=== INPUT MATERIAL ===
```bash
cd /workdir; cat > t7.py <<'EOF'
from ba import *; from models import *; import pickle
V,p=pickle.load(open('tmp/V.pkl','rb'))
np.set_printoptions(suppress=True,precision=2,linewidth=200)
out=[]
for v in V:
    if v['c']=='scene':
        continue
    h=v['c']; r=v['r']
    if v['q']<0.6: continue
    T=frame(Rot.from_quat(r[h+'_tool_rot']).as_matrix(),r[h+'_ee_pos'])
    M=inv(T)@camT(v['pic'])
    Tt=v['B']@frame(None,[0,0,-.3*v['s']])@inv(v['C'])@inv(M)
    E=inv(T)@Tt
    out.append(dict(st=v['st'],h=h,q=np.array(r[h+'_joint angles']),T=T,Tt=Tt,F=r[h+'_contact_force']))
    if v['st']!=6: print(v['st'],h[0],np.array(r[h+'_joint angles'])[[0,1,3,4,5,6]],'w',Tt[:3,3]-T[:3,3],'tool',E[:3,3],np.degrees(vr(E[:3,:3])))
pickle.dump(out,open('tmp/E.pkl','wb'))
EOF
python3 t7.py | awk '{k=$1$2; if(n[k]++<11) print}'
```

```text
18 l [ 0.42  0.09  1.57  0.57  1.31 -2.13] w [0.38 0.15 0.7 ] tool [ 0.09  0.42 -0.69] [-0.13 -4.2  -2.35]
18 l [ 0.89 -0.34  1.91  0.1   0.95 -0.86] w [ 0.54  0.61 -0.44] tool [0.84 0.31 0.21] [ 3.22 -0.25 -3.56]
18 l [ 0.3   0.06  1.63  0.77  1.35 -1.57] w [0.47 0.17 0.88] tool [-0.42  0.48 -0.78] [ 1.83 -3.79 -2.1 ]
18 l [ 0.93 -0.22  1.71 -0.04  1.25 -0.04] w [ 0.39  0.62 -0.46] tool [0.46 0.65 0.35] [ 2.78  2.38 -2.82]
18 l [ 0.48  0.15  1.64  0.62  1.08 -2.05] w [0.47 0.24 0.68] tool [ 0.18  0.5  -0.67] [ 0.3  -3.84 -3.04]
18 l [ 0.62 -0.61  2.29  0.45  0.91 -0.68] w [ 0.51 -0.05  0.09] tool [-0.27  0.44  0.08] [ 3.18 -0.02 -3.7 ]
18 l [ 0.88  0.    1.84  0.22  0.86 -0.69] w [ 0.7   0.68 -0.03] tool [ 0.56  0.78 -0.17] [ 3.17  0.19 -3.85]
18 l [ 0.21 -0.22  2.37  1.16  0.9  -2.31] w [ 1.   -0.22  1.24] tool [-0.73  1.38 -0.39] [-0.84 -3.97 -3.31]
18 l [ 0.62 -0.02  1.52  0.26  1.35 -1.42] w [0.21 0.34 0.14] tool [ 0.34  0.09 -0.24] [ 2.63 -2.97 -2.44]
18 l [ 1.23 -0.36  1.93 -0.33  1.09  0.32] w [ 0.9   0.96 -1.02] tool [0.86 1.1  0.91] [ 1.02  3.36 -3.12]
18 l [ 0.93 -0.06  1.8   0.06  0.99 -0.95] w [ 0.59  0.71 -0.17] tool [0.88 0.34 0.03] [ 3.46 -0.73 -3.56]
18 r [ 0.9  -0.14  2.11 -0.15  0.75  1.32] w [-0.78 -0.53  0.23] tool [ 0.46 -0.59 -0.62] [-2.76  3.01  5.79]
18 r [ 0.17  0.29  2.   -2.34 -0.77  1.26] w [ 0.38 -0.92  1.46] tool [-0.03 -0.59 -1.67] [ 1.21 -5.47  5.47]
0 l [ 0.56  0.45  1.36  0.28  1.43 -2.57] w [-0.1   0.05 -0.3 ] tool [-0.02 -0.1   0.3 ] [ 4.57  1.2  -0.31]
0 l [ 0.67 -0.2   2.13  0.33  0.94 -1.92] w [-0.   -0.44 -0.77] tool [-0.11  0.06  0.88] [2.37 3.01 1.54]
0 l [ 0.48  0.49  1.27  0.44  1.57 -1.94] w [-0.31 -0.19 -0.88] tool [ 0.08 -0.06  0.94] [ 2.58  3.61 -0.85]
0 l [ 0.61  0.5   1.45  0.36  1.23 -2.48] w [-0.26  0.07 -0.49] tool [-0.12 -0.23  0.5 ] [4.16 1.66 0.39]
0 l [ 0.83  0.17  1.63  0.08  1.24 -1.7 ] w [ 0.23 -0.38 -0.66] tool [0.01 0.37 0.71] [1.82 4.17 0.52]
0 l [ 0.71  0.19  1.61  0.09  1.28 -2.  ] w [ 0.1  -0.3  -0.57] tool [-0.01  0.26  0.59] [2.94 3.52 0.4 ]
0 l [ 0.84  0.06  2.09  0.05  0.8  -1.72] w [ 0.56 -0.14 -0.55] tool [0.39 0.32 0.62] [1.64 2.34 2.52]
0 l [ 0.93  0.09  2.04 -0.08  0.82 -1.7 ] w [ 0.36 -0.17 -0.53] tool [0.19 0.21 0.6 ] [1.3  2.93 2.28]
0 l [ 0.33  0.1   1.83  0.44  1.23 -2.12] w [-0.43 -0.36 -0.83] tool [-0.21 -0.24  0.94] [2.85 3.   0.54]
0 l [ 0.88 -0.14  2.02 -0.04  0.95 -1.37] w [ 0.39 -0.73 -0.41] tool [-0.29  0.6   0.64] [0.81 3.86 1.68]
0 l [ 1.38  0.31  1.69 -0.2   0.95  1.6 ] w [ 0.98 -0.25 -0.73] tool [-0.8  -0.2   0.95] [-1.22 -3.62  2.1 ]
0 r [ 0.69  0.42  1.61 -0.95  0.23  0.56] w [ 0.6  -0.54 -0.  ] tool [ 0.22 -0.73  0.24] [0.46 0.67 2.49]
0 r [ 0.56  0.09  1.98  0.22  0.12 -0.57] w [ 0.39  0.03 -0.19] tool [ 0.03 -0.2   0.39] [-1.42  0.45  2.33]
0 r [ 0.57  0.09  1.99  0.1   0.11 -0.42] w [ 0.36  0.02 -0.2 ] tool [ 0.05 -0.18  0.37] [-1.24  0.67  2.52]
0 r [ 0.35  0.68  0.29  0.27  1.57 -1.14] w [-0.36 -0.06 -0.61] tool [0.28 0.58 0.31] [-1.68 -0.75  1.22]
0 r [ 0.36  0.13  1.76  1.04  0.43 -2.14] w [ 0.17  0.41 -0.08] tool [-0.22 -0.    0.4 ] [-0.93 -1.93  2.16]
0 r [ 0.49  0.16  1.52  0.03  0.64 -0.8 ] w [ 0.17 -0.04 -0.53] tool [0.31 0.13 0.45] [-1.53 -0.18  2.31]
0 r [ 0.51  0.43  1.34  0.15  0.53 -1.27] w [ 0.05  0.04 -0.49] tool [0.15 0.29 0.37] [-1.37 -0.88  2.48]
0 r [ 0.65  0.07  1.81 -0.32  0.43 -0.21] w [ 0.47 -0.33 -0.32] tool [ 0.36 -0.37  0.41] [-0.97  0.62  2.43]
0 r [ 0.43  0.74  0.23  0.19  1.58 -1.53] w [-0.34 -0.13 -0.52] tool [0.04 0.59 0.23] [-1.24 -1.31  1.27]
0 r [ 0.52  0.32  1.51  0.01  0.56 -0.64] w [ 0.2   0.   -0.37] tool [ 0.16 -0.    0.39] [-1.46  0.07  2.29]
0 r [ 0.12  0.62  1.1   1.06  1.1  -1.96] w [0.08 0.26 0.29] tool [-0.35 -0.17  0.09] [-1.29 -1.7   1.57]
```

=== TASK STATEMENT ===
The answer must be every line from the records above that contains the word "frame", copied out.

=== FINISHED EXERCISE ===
    T=frame(Rot.from_quat(r[h+'_tool_rot']).as_matrix(),r[h+'_ee_pos'])
    Tt=v['B']@frame(None,[0,0,-.3*v['s']])@inv(v['C'])@inv(M)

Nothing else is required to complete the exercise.